По взгляду Гамалия я чувствую, как он тронут. Его лицо озаряется доброй, признательной улыбкой.
— Добре! Прапорщик Химич, ведите полусотню.
Большая часть колонны отрывается от нас и, бороздя песок, уходит вперед. Аветис Аршакович вопросительно смотрит на нас.
— И вы, господин переводчик. К чему бесцельные жертвы!
Аветис Аршакович на рыси догоняет ушедшую полусотню.
В песках остаемся мы — до пятидесяти полубольных людей, тянущих в поводу шатающихся, еле передвигающих ноги коней. Одного из проводников оставили с собою, другого взял Химич. Солнце нещадно палит. Кажется, будто оно остановилось неподвижно на небе. Счет времени потерян, и нам представляется, что мы бредем так не часы, а вечность. Зной обдает нас, лишая последних сил. Воздух навис прозрачной, неподвижной кисеей, но эта прозрачность какая-то обманчивая и угнетающая. Нестерпимая тоска и обреченность томят мозг.

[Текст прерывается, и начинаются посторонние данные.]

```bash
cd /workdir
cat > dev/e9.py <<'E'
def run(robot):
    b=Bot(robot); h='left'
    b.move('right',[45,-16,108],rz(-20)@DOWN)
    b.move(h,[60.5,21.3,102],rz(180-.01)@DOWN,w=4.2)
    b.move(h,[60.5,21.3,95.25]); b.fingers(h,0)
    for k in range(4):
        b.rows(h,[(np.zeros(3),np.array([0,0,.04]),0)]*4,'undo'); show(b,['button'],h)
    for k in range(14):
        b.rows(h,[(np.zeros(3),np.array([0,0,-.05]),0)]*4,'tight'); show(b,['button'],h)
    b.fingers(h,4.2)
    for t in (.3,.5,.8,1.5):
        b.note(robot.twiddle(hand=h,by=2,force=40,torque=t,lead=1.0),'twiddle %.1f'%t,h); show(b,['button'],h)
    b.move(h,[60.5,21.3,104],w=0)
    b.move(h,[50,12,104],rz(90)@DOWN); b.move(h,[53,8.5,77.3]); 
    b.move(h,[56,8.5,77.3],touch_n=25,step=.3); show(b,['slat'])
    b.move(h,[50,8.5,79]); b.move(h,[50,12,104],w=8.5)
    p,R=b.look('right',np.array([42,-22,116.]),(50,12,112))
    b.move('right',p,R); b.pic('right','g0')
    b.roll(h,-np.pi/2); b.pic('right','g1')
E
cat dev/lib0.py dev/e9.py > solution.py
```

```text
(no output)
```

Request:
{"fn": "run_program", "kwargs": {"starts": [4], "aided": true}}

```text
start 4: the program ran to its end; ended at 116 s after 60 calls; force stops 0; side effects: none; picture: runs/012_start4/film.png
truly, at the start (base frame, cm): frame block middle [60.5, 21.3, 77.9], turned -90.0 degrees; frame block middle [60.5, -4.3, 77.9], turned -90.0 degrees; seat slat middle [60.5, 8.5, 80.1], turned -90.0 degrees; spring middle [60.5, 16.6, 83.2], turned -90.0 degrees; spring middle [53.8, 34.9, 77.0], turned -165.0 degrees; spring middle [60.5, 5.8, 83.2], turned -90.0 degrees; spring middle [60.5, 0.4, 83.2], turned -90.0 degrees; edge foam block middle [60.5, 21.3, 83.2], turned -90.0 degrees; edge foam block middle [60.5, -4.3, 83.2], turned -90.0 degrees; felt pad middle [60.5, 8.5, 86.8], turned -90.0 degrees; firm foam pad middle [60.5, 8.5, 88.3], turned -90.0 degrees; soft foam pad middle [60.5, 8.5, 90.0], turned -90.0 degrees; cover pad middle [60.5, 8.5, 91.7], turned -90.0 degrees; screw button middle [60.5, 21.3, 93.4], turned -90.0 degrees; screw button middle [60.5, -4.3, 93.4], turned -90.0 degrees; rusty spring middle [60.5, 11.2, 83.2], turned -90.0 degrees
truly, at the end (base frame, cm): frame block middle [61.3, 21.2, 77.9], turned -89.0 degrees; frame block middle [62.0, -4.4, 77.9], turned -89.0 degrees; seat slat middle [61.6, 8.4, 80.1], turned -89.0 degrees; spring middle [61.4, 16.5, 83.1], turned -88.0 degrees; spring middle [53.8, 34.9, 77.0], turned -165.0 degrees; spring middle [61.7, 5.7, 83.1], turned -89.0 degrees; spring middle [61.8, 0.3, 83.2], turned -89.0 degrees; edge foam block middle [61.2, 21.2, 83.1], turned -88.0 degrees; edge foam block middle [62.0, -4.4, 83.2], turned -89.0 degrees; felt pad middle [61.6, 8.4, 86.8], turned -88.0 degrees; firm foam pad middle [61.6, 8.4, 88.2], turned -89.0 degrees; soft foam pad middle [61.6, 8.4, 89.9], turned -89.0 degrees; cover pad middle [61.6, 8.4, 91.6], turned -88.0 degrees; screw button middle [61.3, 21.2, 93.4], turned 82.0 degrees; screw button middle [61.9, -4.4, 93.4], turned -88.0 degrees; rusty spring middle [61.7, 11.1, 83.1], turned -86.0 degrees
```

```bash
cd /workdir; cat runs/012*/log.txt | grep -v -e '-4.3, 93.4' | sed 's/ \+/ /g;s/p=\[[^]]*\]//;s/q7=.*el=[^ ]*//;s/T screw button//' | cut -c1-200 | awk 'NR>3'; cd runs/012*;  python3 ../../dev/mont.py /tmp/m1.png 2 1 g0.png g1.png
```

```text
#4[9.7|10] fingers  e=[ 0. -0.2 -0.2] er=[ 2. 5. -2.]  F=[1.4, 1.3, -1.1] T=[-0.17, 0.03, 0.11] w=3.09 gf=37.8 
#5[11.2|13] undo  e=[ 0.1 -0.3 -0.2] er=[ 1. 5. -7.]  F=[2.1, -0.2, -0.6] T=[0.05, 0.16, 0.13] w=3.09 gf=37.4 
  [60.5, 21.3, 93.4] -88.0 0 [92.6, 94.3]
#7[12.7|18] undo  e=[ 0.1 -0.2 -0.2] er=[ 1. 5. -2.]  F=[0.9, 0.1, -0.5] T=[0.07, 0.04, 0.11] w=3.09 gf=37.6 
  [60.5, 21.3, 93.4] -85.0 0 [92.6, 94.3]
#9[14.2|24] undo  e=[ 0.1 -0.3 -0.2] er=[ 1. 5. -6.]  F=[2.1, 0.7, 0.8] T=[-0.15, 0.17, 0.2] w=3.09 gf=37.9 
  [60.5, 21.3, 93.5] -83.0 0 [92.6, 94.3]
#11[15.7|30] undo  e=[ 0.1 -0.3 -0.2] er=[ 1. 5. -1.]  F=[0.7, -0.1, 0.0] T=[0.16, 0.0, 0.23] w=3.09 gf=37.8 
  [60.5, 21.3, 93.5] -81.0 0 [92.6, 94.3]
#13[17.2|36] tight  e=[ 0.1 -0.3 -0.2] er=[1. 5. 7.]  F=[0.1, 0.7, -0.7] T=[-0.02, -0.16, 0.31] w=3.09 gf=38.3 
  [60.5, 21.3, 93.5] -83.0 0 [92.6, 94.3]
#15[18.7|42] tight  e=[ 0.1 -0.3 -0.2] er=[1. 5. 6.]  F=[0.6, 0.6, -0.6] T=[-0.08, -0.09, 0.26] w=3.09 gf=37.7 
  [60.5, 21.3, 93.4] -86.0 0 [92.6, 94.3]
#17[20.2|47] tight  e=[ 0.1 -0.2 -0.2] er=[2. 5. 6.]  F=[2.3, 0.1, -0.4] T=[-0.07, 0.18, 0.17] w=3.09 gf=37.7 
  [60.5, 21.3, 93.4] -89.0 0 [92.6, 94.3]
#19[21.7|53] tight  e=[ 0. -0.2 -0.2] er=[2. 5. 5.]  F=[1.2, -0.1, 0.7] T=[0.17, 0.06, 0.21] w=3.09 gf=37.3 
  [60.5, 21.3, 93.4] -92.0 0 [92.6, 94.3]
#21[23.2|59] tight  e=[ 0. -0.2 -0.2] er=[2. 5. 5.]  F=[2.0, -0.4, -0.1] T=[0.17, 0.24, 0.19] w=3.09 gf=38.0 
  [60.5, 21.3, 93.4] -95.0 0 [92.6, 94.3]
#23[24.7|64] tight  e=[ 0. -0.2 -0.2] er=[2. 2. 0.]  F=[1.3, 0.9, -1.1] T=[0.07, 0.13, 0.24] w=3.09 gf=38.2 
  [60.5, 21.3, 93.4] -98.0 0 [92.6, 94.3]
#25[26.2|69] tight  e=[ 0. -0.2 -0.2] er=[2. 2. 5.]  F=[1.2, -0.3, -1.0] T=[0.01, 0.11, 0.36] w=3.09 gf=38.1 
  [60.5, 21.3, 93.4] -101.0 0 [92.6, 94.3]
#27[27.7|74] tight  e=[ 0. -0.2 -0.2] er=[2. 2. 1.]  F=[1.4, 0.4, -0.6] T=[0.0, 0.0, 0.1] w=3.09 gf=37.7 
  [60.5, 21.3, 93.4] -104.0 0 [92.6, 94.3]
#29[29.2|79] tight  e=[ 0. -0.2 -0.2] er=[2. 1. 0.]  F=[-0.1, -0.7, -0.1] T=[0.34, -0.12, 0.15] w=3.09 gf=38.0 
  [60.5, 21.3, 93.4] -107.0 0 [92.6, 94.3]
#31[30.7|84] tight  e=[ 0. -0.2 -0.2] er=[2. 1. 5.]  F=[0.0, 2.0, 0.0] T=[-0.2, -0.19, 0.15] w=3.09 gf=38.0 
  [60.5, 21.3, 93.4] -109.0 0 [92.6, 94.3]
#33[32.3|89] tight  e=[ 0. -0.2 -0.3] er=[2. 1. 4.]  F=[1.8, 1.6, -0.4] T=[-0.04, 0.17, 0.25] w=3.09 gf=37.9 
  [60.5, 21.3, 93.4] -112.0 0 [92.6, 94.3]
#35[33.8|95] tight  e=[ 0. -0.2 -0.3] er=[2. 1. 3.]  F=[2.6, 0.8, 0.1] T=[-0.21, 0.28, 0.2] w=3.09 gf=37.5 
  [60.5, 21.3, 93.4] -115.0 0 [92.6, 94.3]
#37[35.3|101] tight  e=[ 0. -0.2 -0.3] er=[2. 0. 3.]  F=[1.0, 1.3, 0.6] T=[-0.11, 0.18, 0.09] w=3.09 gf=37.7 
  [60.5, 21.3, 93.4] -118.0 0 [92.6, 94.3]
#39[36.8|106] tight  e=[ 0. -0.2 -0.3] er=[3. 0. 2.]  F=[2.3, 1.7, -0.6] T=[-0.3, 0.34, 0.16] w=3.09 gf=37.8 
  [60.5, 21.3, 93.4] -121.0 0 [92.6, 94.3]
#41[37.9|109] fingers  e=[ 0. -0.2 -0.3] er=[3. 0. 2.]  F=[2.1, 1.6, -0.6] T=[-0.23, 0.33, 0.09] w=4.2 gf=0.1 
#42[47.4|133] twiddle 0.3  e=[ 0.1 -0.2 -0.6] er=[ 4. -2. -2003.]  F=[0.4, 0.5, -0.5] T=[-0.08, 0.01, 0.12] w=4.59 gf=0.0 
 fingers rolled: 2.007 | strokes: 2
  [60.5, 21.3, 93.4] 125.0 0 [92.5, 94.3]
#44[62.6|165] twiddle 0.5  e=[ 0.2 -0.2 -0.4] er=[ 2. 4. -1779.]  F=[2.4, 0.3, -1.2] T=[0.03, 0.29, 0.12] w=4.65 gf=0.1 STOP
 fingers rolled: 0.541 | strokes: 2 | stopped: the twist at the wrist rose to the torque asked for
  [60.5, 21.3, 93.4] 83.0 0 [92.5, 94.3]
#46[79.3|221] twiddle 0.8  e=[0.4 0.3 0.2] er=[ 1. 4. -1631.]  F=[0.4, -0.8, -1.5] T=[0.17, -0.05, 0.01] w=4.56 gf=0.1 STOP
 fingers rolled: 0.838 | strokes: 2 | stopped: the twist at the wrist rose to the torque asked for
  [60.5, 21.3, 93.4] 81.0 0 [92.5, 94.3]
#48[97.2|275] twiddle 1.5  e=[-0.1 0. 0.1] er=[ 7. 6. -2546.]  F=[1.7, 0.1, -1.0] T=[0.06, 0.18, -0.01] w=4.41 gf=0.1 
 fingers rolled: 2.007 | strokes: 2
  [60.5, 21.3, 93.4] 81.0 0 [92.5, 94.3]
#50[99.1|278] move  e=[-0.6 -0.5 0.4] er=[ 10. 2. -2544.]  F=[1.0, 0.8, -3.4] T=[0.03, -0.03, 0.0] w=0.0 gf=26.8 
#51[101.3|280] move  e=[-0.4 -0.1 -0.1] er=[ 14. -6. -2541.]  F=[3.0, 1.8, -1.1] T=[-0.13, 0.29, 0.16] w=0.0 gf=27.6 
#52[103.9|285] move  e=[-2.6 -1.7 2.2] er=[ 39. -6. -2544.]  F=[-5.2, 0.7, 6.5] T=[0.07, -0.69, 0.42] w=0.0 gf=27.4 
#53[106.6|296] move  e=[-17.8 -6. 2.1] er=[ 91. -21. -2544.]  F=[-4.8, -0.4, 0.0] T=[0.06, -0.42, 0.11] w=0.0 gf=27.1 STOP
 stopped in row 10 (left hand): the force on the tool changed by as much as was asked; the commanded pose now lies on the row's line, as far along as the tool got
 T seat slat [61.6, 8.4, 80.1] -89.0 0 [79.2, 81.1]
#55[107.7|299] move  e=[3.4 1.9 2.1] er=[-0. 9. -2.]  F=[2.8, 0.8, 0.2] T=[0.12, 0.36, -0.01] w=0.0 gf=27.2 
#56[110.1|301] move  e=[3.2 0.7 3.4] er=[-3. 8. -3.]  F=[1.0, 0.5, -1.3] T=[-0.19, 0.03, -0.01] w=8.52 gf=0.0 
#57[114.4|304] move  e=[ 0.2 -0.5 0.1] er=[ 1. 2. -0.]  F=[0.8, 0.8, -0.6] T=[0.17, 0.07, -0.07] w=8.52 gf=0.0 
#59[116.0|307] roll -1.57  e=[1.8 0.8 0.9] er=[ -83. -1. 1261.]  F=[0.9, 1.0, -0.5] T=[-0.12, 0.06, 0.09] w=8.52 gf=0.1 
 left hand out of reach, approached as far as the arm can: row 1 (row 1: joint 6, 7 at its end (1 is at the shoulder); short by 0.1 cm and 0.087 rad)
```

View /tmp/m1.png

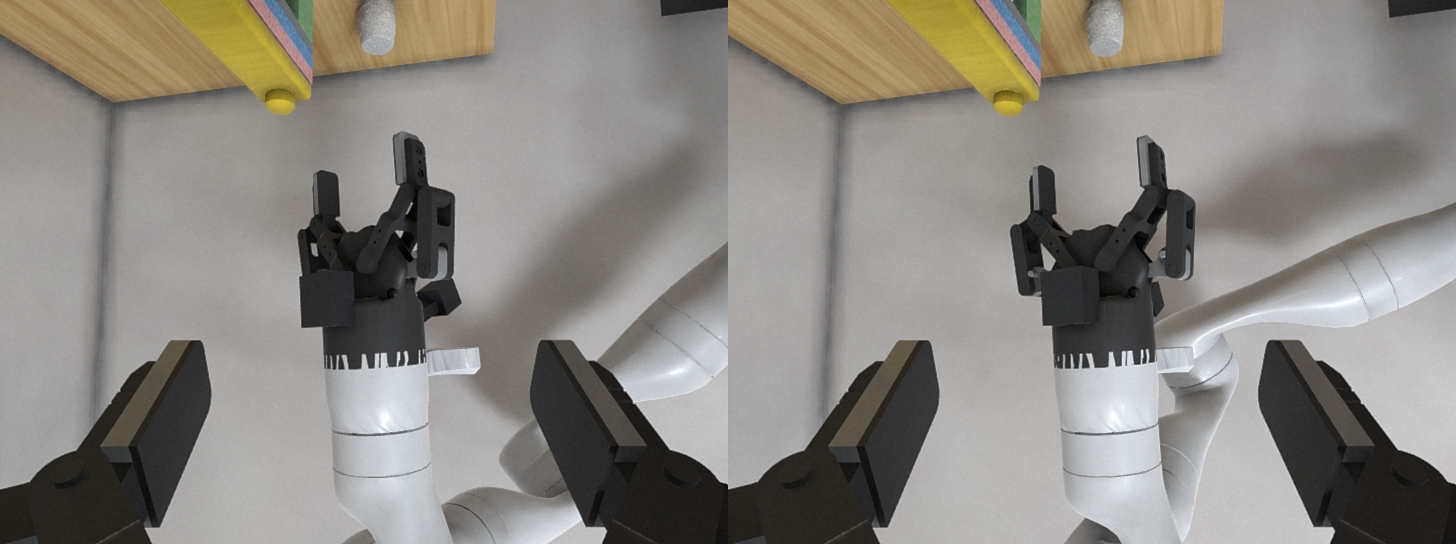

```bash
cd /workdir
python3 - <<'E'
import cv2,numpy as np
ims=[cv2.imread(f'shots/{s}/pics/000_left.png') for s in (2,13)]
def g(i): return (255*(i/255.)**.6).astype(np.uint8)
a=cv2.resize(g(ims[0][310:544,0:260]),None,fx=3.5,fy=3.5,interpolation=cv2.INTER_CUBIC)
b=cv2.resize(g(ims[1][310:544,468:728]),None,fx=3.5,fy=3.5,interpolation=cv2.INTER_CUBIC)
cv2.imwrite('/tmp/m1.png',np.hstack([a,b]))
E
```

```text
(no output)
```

Изредка песок сменяется белесыми солончаковыми лоскутами земли, слепящими глаз. Кони тяжело храпят, медленно переставляя больные ноги. За высокой грядой косых дюн исчезают ушедшие вперед казаки. Кто-то на мгновение задерживается на гребне и машет нам папахой. По серой породистой кобыле узнаю Зуева. Через секунду и он скрывается из виду. Одни… Я смотрю на араба, не отрывающего испуганного взора от безоблачного неба. Что он там видит страшного? На минуту его глаза встречаются с моими, и мне чудится в них покорная обреченность. Он часто приближается к командиру и знаками умоляет его спешить. Но мы и так делаем все возможное. Понукания и плети не действуют больше на коней.
Солнце жжет нас острыми зенитными лучами и вдруг стремительно катится к западу, оставляя за собой немеркнущий кроваво-желтый свет.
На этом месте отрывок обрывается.